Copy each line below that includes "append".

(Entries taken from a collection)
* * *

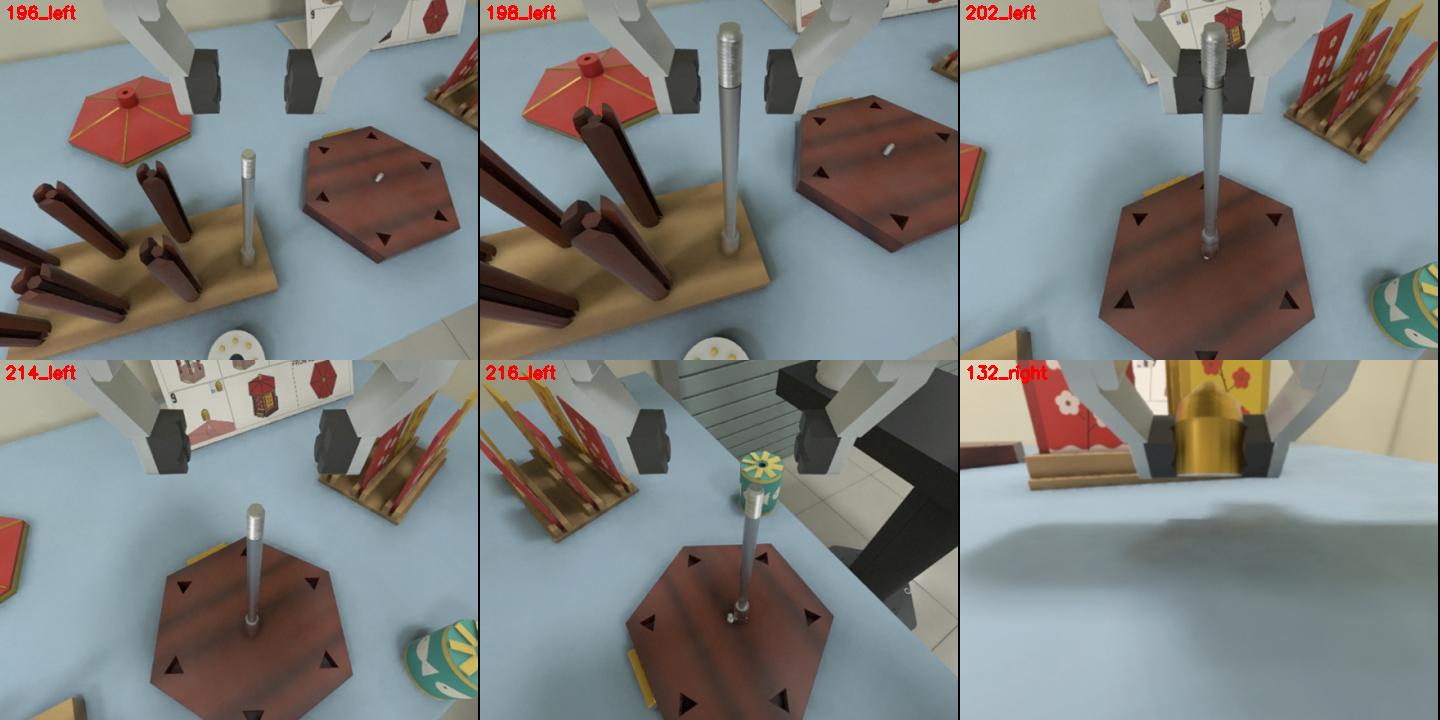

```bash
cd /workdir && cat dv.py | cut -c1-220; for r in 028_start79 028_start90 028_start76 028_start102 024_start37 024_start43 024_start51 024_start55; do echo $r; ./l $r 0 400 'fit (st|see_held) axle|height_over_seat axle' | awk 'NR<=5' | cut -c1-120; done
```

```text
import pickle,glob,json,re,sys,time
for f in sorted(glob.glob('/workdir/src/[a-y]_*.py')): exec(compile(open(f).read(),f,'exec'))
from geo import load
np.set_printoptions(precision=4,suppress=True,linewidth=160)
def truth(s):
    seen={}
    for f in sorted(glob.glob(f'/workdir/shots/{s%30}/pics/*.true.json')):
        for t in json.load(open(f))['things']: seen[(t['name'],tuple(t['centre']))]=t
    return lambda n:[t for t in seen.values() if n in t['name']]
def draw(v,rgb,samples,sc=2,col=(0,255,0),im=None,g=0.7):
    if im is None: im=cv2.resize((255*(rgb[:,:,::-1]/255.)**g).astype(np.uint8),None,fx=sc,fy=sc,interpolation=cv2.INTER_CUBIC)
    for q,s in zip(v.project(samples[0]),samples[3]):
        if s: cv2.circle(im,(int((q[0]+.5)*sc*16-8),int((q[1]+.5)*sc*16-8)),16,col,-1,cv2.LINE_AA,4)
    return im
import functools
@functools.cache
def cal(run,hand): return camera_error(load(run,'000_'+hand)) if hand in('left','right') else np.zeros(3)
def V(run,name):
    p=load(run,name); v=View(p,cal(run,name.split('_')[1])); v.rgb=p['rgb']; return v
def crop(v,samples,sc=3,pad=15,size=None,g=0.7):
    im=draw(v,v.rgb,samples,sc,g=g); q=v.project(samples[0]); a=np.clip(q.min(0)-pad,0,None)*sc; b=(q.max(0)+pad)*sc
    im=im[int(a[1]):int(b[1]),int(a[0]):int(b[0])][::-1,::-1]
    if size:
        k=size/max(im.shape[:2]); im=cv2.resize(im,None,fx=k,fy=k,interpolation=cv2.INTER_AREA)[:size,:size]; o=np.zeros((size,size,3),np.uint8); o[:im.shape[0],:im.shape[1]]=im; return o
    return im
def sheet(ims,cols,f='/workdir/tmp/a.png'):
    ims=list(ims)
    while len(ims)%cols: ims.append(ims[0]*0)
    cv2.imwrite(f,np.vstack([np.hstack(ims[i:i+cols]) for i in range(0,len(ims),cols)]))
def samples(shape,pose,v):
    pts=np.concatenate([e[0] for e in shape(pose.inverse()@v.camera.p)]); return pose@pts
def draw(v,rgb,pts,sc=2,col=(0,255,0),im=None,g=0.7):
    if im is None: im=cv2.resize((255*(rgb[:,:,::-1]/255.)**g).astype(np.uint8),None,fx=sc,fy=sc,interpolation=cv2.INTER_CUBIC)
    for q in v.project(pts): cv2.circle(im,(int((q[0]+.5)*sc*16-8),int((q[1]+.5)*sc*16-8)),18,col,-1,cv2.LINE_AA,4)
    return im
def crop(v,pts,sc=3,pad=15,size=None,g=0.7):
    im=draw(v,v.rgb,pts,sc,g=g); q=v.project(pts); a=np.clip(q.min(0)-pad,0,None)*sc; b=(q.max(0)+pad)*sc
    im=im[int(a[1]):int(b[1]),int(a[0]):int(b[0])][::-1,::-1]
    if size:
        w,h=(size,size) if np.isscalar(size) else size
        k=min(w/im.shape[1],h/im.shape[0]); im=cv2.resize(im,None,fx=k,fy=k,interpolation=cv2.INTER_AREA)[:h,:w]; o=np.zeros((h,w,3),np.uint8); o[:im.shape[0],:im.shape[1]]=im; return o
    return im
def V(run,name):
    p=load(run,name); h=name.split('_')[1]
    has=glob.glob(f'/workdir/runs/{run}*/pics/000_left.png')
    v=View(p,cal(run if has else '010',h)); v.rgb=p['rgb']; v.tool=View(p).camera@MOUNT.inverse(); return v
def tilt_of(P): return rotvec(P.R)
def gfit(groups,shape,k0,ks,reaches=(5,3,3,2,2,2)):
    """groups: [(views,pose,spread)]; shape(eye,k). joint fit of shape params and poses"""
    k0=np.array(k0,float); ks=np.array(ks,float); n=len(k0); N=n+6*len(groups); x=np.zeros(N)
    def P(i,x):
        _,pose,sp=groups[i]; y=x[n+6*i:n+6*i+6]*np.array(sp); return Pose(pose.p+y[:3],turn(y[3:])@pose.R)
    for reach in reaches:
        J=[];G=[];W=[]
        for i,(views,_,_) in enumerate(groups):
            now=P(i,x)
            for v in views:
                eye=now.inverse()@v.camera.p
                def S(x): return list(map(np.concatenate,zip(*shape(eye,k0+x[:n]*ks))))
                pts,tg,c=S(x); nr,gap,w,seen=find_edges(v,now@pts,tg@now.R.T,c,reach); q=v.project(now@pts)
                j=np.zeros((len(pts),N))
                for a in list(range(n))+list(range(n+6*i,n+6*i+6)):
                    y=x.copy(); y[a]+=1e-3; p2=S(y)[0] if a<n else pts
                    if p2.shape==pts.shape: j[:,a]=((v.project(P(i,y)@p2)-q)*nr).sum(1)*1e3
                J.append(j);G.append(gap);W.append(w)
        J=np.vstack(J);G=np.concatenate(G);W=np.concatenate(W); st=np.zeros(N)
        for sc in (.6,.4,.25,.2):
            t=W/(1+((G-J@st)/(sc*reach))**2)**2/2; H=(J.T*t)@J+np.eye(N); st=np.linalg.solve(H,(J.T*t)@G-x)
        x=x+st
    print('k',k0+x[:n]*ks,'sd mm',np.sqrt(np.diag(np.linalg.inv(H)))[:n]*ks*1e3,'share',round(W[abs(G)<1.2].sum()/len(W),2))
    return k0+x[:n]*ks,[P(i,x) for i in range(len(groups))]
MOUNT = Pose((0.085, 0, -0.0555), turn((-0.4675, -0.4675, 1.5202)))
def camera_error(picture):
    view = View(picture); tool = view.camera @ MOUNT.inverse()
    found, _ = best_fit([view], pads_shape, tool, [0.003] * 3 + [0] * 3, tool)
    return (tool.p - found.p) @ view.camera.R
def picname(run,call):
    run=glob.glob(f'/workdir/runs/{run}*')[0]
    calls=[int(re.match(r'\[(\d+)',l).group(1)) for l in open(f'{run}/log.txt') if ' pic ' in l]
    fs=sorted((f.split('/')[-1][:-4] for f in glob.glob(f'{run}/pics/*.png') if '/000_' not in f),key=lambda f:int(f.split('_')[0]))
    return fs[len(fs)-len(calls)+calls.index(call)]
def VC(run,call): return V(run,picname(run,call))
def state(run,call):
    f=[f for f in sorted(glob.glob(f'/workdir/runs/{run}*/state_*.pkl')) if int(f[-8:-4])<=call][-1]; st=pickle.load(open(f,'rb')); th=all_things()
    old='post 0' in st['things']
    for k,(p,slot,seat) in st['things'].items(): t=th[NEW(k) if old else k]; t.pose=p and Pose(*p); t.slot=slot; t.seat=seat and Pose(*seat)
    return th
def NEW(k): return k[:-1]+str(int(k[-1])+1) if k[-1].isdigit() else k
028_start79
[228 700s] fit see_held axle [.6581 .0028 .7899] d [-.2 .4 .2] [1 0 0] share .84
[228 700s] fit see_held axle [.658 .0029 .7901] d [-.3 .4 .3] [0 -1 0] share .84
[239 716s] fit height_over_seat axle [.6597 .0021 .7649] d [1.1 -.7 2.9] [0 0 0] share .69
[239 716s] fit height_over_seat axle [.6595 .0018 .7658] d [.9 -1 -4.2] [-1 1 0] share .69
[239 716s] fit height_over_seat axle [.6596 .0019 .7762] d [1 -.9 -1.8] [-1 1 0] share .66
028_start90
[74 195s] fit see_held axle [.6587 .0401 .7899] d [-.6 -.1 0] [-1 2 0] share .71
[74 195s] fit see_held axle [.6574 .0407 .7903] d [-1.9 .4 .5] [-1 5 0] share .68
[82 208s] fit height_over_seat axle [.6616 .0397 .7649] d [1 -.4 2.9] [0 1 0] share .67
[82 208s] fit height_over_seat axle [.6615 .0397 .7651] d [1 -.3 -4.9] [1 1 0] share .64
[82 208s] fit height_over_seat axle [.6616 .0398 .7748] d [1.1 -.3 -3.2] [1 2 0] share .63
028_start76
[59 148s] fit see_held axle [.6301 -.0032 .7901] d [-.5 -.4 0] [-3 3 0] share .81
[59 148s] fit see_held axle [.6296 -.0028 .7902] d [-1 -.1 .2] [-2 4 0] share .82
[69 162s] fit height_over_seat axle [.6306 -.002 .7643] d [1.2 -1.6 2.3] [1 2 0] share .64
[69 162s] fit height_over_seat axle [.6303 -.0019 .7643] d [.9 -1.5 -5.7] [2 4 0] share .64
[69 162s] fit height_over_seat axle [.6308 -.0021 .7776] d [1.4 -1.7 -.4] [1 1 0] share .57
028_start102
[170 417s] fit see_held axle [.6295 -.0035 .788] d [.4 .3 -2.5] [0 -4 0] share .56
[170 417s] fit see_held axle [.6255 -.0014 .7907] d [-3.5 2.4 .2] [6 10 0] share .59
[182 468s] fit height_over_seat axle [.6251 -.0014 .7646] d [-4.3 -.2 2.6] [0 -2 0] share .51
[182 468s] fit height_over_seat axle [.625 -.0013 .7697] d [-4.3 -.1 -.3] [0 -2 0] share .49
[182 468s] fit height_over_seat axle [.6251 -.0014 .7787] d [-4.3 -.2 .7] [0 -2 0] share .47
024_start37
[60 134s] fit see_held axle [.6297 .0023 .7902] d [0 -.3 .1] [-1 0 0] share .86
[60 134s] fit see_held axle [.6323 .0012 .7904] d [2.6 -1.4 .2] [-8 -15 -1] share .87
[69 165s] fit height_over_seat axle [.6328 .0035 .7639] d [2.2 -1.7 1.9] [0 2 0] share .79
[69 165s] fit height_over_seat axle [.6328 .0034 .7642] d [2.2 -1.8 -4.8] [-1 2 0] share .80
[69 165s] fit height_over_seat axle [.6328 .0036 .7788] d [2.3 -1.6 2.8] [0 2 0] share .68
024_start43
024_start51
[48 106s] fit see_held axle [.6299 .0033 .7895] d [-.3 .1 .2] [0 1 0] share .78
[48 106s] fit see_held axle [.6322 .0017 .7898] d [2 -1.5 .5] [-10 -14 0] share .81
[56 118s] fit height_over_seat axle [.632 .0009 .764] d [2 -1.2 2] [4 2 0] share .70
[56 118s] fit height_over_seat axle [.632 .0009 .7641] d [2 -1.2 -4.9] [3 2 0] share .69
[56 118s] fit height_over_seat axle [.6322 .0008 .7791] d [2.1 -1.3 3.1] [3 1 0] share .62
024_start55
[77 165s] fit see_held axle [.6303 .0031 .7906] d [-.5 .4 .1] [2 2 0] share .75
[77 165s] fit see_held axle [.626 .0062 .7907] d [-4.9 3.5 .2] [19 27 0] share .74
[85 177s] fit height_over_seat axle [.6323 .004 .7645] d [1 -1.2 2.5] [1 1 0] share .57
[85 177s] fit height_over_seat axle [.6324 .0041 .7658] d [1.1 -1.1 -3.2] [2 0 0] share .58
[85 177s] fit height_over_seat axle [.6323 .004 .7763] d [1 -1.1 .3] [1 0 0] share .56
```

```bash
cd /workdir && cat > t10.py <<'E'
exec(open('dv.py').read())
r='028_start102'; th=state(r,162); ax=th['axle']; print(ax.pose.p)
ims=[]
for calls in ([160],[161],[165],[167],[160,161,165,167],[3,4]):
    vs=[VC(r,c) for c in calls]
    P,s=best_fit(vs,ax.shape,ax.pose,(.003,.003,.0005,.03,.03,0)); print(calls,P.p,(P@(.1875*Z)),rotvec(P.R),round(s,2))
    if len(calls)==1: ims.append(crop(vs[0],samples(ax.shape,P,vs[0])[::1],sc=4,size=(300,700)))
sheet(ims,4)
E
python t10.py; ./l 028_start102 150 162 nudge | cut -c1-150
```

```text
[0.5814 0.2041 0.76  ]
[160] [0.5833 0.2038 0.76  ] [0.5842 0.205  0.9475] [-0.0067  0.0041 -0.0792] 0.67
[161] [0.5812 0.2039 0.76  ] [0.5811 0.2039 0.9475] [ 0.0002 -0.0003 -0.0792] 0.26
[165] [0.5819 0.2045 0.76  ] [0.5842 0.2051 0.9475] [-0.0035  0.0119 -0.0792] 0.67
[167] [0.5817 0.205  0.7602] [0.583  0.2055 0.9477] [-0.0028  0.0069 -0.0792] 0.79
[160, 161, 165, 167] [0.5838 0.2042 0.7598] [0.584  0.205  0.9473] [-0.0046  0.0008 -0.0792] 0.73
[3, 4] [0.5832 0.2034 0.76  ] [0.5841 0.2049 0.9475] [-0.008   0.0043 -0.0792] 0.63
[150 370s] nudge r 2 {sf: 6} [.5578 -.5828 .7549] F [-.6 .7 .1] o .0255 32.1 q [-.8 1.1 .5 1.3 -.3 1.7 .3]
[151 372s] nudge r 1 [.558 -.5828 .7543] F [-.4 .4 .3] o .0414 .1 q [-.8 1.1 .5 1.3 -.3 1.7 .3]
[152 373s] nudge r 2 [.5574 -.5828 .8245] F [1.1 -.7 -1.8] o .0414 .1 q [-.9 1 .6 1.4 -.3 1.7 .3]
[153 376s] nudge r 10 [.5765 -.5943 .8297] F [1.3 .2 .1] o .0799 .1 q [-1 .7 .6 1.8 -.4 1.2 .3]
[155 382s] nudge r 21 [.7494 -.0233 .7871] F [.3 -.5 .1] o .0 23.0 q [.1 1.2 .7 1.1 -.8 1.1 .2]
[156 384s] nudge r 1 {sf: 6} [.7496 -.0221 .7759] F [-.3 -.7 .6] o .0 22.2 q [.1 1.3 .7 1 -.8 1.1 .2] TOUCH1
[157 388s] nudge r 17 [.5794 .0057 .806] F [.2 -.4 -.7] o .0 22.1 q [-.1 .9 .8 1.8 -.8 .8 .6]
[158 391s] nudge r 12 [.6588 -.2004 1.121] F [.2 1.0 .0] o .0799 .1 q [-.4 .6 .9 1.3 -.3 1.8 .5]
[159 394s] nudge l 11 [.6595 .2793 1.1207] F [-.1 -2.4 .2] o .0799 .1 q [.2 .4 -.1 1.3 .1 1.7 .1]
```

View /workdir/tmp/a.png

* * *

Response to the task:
    while len(ims)%cols: ims.append(ims[0]*0)
                J.append(j);G.append(gap);W.append(w)
    if len(calls)==1: ims.append(crop(vs[0],samples(ax.shape,P,vs[0])[::1],sc=4,size=(300,700)))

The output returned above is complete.